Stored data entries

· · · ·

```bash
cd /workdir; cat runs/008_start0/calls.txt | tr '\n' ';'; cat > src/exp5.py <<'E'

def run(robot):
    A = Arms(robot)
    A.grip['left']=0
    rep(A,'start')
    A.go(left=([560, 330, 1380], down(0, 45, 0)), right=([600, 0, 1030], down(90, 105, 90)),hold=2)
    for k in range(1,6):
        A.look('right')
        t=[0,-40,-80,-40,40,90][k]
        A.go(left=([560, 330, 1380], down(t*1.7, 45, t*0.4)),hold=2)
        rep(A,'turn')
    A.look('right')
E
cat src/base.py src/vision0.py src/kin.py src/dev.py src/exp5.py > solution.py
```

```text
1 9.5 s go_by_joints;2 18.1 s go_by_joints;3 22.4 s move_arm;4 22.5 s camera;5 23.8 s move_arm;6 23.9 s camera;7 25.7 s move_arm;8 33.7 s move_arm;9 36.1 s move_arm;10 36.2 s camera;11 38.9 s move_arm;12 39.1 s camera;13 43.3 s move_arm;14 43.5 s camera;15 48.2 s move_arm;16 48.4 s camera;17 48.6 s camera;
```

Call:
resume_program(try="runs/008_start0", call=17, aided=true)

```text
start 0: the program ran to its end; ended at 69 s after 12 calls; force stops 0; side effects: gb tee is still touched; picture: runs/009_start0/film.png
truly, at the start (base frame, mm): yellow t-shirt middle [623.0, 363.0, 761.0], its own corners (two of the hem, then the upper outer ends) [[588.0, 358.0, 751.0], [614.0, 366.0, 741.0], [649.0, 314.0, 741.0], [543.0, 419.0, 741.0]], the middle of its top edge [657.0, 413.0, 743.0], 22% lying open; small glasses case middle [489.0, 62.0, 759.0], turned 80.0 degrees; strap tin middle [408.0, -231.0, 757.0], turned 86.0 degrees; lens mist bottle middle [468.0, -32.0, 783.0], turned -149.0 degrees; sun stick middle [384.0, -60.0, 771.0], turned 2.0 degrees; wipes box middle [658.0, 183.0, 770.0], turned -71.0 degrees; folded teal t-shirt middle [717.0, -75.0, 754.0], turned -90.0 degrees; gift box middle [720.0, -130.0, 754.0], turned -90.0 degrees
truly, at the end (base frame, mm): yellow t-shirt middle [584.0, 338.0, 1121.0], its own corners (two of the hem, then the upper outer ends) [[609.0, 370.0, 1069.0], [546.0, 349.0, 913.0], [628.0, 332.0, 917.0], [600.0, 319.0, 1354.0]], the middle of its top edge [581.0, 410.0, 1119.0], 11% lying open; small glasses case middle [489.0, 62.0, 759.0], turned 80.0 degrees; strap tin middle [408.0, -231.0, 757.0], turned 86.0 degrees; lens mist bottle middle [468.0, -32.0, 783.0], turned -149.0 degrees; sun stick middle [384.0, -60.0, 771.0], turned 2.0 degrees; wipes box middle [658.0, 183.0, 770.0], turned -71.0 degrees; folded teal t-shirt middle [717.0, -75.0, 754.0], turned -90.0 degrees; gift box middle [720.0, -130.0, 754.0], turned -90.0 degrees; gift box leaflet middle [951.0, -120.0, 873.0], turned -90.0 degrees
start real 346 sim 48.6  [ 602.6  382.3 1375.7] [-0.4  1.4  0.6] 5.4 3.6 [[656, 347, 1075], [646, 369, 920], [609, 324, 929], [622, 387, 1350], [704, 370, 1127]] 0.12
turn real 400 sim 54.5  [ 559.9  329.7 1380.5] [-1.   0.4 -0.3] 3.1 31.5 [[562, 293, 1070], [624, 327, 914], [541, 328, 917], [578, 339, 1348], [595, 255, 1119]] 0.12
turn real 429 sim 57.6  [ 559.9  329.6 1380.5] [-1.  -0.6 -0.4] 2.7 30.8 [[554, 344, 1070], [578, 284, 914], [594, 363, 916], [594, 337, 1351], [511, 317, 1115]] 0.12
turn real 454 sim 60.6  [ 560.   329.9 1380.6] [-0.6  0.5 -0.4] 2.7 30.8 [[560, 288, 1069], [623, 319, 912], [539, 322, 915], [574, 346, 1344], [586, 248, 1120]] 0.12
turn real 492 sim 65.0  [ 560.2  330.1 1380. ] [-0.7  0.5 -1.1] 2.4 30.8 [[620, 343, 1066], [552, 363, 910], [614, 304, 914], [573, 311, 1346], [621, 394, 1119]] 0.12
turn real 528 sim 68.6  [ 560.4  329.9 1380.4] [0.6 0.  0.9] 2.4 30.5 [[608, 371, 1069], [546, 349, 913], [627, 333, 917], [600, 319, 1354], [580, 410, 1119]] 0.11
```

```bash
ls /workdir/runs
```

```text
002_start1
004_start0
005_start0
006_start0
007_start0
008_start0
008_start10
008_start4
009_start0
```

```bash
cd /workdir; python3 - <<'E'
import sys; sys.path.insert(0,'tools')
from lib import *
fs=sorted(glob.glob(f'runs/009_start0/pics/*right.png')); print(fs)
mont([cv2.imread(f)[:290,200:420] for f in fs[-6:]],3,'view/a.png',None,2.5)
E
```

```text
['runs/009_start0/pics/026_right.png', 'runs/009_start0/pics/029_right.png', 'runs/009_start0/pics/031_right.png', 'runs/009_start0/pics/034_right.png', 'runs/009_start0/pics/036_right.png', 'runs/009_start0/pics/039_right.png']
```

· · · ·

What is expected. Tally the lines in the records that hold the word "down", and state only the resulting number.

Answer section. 2